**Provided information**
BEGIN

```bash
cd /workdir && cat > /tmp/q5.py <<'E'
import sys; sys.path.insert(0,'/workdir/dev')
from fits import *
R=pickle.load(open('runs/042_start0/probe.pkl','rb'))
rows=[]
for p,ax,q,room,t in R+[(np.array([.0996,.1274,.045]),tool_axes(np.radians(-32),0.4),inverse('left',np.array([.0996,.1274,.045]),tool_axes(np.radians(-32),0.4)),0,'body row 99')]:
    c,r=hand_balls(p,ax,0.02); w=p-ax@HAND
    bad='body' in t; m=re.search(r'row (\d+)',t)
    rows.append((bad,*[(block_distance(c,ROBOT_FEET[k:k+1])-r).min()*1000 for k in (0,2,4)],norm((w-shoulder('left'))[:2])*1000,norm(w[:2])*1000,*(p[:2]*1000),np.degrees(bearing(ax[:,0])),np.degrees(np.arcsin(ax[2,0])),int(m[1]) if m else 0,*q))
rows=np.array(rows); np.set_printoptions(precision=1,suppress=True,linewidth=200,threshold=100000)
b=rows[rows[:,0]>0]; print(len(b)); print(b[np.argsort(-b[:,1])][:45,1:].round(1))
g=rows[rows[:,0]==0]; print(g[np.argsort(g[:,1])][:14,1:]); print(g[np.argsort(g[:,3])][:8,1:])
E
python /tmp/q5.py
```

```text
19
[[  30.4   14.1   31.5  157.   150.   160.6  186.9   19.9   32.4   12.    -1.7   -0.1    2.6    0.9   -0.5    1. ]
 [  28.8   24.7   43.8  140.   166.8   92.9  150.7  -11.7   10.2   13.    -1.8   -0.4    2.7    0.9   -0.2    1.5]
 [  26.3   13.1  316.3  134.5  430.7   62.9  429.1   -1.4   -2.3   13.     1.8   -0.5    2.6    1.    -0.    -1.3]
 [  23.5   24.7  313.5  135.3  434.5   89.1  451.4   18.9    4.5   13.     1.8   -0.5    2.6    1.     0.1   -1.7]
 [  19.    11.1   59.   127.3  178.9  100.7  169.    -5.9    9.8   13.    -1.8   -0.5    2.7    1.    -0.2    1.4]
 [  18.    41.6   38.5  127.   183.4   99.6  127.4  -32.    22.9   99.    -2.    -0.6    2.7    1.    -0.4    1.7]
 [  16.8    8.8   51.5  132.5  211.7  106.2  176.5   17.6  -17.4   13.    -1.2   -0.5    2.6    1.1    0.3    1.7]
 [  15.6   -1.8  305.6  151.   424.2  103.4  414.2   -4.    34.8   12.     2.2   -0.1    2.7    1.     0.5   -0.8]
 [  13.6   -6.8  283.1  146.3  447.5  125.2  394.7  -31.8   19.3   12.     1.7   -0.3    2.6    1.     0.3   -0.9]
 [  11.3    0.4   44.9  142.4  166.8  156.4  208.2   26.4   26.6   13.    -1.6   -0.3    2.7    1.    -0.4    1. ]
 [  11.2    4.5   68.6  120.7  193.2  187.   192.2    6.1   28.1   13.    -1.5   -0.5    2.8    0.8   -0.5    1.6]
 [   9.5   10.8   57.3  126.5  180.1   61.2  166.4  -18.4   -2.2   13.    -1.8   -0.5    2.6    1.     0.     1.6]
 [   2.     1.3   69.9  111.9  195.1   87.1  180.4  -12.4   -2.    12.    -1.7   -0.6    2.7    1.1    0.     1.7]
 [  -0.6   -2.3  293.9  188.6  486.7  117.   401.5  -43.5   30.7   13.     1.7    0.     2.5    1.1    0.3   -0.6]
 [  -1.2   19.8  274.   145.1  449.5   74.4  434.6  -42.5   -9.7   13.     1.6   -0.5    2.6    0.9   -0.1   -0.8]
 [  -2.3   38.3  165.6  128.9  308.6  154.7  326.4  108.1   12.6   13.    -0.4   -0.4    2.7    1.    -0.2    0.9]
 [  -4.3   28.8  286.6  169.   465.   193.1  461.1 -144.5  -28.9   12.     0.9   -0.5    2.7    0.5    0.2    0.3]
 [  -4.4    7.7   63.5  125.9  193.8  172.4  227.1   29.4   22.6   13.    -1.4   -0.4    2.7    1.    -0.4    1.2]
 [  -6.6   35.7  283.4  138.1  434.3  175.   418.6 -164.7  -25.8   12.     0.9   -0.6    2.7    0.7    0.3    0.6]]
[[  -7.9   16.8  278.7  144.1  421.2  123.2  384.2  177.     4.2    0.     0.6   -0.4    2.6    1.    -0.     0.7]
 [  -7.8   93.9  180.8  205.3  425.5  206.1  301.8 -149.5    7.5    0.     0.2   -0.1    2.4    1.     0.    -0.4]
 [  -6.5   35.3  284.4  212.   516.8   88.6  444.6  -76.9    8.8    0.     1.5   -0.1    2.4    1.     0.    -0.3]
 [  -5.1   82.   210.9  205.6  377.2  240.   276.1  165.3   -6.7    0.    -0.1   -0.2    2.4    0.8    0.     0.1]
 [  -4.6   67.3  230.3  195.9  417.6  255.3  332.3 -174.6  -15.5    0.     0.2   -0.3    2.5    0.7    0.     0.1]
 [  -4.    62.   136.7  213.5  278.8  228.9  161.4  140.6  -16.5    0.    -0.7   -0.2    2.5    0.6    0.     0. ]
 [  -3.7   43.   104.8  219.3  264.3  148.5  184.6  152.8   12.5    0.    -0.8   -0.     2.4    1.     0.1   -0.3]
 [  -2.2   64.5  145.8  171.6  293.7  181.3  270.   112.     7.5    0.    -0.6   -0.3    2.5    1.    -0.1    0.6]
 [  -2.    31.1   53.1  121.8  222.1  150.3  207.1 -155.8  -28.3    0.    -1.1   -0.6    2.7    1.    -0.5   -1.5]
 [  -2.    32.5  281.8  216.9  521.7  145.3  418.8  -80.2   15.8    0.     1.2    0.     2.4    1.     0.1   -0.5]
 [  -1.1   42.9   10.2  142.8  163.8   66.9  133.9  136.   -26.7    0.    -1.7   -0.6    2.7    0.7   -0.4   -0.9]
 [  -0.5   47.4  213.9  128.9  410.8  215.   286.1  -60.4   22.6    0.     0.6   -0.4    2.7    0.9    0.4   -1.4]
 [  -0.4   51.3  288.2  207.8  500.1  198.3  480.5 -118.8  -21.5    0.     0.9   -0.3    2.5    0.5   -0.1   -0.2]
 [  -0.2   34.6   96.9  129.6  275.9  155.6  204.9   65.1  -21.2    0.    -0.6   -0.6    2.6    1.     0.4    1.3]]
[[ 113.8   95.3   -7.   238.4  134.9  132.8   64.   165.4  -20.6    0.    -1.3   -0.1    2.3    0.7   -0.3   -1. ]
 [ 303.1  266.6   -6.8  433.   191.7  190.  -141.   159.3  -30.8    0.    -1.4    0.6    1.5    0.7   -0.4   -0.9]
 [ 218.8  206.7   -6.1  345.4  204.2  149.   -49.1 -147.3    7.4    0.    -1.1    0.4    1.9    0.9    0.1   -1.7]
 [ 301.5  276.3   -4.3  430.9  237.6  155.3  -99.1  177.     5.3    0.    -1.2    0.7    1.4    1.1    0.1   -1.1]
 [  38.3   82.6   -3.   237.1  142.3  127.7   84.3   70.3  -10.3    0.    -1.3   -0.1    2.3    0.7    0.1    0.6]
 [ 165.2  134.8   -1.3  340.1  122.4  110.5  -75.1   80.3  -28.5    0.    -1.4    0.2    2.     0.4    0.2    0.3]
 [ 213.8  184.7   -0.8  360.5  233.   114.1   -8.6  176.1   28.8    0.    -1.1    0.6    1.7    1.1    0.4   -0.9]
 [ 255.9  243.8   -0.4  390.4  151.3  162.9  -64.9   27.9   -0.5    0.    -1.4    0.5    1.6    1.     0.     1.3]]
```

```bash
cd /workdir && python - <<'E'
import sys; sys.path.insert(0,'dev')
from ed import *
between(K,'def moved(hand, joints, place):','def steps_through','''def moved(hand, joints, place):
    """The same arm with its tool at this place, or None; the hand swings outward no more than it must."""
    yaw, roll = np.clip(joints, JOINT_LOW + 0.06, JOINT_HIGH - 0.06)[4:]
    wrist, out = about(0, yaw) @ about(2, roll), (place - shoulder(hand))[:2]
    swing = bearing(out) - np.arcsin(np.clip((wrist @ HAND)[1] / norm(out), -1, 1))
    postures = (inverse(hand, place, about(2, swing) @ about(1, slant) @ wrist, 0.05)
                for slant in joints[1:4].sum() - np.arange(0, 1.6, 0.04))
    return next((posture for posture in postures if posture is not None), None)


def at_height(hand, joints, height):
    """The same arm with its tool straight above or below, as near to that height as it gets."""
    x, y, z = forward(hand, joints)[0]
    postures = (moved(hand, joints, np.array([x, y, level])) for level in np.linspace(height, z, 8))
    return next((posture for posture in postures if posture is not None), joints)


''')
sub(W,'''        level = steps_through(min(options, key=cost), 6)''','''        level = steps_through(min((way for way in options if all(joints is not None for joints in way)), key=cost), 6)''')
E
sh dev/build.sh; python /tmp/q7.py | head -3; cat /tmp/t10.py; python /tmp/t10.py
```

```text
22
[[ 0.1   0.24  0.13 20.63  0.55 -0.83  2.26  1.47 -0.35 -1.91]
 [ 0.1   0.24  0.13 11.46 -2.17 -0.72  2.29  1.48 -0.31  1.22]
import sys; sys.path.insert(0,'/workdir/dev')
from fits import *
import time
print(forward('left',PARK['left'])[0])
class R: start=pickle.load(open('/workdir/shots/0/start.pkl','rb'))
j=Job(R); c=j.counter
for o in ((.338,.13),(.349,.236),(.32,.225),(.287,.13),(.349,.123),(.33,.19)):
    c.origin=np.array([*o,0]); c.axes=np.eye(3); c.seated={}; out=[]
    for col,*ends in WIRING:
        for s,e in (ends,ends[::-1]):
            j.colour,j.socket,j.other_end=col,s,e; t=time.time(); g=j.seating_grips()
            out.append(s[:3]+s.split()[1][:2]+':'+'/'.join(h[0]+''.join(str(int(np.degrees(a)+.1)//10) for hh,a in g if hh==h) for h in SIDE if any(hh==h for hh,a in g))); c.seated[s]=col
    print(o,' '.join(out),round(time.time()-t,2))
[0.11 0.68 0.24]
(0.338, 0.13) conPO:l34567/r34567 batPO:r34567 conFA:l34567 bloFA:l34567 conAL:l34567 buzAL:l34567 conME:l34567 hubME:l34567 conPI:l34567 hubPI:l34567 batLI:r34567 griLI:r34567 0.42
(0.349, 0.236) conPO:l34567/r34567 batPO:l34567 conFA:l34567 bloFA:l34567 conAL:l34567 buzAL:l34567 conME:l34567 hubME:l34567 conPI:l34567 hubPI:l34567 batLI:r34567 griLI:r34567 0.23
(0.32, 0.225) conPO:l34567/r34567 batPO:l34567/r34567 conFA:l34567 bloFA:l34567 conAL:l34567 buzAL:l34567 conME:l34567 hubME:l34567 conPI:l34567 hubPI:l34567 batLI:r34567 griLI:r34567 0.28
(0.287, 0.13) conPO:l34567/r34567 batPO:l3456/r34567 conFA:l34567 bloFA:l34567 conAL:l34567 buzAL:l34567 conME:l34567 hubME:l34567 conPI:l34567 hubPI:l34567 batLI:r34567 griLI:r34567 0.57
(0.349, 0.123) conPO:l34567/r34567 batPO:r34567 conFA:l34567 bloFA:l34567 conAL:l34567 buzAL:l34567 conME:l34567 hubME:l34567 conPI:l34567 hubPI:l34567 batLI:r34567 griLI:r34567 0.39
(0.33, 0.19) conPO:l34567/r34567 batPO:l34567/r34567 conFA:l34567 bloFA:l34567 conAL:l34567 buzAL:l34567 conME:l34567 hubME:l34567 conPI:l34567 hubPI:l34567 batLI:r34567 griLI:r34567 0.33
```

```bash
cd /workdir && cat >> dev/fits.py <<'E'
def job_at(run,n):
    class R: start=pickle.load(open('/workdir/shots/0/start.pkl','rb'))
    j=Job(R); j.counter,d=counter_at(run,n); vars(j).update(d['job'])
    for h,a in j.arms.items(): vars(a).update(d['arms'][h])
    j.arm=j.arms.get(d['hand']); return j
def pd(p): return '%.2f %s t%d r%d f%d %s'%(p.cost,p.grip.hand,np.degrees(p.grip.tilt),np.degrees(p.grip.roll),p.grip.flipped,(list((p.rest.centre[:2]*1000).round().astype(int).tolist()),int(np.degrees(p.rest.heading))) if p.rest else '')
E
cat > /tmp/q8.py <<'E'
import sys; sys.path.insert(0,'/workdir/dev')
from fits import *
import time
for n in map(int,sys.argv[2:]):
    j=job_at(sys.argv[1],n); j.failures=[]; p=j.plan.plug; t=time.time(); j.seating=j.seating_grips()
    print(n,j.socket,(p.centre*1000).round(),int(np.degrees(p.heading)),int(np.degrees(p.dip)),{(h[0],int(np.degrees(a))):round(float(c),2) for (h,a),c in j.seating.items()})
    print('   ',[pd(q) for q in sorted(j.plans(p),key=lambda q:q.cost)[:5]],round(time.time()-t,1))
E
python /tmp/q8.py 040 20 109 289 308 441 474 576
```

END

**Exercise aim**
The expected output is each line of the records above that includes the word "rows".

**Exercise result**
rows=[]
    rows.append((bad,*[(block_distance(c,ROBOT_FEET[k:k+1])-r).min()*1000 for k in (0,2,4)],norm((w-shoulder('left'))[:2])*1000,norm(w[:2])*1000,*(p[:2]*1000),np.degrees(bearing(ax[:,0])),np.degrees(np.arcsin(ax[2,0])),int(m[1]) if m else 0,*q))
rows=np.array(rows); np.set_printoptions(precision=1,suppress=True,linewidth=200,threshold=100000)
b=rows[rows[:,0]>0]; print(len(b)); print(b[np.argsort(-b[:,1])][:45,1:].round(1))
g=rows[rows[:,0]==0]; print(g[np.argsort(g[:,1])][:14,1:]); print(g[np.argsort(g[:,3])][:8,1:])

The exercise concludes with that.